Pour remédier à une situation qui pourrait poser des problèmes à la fois environnementaux mais aussi de concurrence, le texte de la directive IED 2.0 choisit d’harmoniser les conditions de la mise en place des dérogations en Europe via une méthodologie standardisée permettant d’évaluer de la même façon partout si les coûts de mise en œuvre des meilleures techniques disponibles sont proportionnels ou non aux bénéfices environnementaux. Une méthodologie dont la « V1 [est] prévue fin 2025 », notaient les services de l’État lors d’un mardi de la DGPR en novembre 2024. Par ailleurs, le nouveau texte prévoit l’introduction d’un réexamen des dérogations tous les quatre ans, soit, « au plus tard en 2030 pour les dérogations accordées avant 2026 », explicitait la DGPR. Reste à savoir ce que cela signifiera concrètement pour les sites qui disposent de dérogations infinies.

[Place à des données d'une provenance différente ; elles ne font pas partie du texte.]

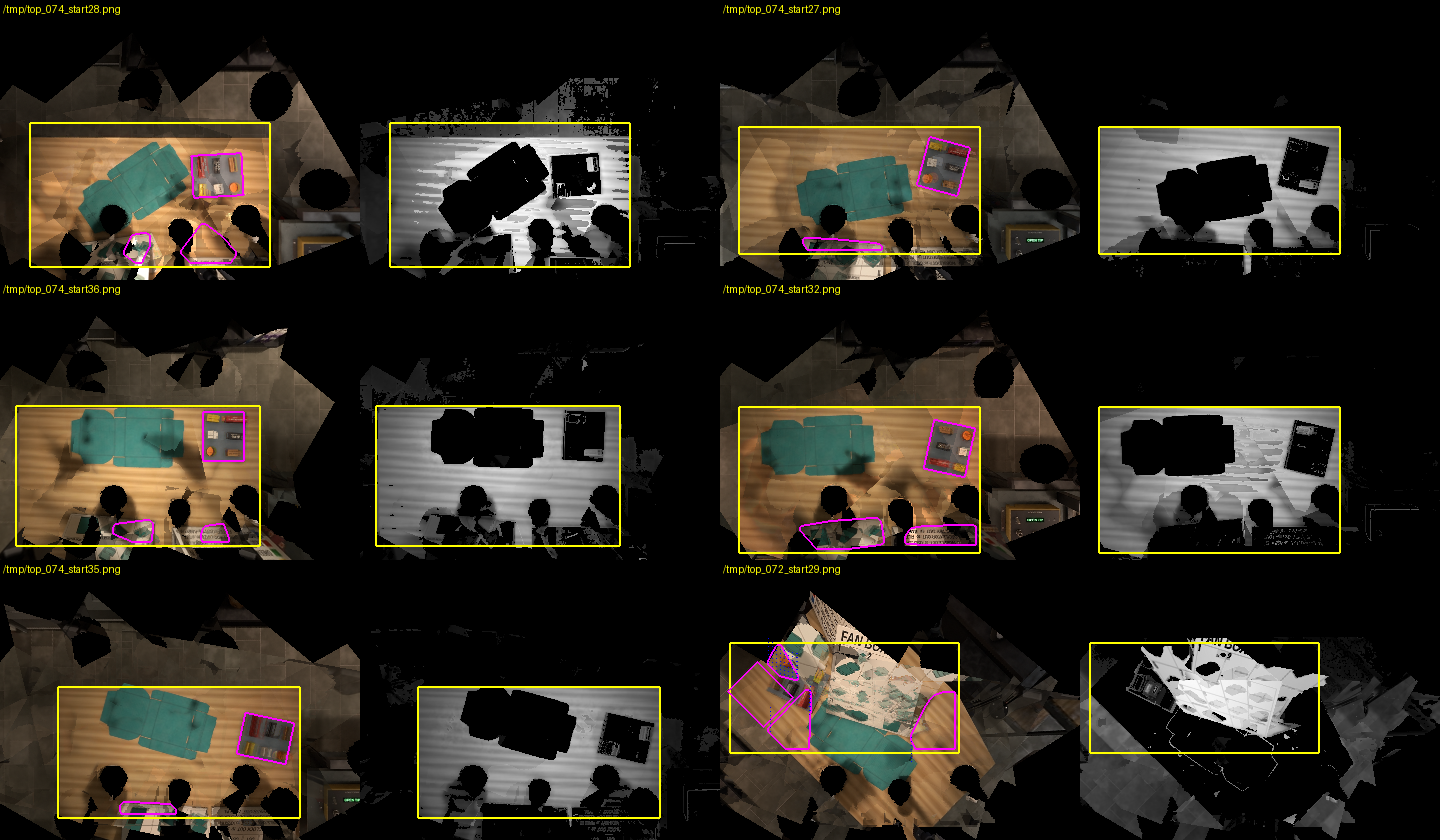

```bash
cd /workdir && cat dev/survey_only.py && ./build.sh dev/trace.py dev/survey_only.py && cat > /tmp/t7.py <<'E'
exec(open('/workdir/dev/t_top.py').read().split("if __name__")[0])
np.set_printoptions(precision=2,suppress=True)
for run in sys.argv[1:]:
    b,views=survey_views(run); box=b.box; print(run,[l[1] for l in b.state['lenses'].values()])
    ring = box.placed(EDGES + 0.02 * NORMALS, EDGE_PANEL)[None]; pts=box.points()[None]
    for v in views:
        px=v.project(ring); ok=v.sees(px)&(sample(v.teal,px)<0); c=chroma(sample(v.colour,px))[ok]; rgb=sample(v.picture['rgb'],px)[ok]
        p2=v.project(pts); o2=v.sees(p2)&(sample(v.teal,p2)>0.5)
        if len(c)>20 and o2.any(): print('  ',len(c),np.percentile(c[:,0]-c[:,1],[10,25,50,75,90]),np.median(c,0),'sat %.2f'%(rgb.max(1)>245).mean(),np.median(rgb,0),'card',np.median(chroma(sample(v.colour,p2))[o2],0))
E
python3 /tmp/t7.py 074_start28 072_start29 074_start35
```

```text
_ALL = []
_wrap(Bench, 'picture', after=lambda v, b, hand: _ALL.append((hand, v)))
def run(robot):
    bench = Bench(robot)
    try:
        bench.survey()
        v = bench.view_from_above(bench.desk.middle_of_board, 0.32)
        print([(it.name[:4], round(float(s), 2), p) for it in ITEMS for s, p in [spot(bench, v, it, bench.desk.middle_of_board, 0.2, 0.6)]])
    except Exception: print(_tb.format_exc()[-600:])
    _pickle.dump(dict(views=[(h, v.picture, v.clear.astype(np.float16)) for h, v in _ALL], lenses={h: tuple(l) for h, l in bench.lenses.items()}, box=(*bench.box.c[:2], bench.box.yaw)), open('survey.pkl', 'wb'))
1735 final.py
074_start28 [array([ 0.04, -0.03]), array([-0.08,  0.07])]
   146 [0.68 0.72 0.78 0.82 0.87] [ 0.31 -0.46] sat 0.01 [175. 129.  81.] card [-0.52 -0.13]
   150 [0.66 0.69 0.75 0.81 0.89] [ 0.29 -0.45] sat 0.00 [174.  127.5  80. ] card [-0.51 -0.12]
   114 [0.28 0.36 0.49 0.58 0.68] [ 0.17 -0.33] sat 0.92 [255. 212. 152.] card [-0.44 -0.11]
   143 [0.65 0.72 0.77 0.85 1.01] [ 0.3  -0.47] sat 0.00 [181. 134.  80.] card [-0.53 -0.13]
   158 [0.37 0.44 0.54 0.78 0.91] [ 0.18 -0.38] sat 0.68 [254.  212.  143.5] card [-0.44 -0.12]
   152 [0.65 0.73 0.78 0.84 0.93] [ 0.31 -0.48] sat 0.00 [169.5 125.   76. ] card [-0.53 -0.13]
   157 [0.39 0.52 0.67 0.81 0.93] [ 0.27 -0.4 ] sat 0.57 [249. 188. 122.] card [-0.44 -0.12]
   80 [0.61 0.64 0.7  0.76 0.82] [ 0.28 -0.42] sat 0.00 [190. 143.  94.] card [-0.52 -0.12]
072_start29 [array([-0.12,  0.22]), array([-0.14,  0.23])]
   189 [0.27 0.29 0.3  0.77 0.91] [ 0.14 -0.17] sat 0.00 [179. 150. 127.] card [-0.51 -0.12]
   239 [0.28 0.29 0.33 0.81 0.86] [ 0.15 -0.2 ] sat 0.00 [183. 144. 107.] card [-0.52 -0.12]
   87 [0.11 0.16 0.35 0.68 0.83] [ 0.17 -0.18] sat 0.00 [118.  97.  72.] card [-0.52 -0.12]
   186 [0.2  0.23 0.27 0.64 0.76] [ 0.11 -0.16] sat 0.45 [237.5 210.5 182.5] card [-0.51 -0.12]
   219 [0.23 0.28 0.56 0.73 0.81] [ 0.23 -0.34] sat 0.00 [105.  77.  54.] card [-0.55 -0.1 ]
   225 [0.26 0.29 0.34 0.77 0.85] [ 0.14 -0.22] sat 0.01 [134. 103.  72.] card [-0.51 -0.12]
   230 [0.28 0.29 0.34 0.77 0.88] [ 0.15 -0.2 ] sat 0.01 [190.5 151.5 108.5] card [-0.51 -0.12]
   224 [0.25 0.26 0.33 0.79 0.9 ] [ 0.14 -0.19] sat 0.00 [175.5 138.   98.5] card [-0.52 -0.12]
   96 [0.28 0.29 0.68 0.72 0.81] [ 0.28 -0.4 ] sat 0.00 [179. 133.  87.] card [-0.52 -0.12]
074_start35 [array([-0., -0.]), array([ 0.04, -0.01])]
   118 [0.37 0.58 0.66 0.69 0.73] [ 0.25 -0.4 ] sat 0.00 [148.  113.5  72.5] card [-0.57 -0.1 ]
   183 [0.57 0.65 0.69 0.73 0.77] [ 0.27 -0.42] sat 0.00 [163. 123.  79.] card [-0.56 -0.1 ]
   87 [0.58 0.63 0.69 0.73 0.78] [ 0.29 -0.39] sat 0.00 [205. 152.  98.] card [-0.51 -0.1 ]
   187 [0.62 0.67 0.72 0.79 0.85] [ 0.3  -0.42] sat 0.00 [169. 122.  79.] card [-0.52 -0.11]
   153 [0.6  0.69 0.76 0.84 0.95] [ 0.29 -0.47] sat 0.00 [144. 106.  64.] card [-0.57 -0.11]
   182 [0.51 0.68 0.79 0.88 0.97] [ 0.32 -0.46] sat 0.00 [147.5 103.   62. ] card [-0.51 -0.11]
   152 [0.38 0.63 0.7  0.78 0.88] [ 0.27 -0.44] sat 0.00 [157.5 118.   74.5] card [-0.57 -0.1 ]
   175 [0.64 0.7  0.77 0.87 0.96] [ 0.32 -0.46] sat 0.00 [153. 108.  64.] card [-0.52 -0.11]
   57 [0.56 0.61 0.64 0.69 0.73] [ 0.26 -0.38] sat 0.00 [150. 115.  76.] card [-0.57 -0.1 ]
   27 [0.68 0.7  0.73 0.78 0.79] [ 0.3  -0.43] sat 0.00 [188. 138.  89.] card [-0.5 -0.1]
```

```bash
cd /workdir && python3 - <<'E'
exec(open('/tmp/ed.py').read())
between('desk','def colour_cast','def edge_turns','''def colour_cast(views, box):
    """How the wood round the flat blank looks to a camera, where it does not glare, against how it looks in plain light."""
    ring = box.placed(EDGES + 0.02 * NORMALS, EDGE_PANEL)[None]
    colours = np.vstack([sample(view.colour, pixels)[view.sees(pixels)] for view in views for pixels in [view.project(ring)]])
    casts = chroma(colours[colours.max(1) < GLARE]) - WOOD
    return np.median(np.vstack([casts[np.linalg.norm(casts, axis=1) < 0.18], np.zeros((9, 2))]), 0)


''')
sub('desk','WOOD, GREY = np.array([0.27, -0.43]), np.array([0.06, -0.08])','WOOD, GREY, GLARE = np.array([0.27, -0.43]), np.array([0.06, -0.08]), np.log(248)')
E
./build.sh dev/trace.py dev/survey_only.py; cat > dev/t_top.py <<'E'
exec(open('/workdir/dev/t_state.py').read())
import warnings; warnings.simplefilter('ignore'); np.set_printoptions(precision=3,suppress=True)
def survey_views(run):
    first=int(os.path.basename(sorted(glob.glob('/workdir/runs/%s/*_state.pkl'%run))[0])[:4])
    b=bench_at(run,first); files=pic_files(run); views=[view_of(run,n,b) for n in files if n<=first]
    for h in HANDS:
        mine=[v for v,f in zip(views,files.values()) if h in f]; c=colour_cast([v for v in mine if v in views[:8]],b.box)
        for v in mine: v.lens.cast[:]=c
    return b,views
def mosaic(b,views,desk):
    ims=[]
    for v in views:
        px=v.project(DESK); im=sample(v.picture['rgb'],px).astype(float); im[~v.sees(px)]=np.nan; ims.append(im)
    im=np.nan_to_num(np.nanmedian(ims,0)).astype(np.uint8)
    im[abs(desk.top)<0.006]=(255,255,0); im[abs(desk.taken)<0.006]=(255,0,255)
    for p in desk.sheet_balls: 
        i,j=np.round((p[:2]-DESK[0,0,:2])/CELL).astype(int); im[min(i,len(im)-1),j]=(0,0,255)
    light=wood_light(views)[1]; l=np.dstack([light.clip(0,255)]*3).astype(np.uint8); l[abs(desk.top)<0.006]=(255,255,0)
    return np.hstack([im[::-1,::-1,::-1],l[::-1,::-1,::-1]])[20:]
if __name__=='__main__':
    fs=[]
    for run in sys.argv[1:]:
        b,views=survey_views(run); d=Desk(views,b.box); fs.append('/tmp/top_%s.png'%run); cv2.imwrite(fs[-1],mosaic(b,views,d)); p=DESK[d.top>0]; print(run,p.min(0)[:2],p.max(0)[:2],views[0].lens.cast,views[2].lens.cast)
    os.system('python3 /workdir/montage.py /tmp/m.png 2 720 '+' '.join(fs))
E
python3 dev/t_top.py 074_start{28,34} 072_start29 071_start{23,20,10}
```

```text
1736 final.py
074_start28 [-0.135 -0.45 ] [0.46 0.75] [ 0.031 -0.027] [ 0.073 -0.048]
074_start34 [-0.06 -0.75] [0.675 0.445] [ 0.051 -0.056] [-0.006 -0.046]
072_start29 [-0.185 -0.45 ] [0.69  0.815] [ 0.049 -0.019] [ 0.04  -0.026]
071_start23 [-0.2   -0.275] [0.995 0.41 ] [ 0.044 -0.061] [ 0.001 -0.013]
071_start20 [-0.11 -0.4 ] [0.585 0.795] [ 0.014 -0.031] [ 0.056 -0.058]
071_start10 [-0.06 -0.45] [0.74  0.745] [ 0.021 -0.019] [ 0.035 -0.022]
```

L’accès aux informations du public est renforcé dans la nouvelle mouture de la directive. « Si une dérogation a été accordée, [l'autorité compétente met à la disposition du public] les raisons spécifiques pour lesquelles elle l'a été, sur la base des critères visés audit paragraphe, et les conditions dont elle s'assortit », peut-on lire à l’article 24. Pour mémoire, la révision de la directive IED introduit également deux nouvelles possibilités de dérogations : en cas d’innovations liées à la décarbonation et en « situation de crise ».
(*) Une organisation internationale dont la mission est d'aider à résoudre les problèmes environnementaux et qui a aujourd’hui resserré son activité sur la Bosnie.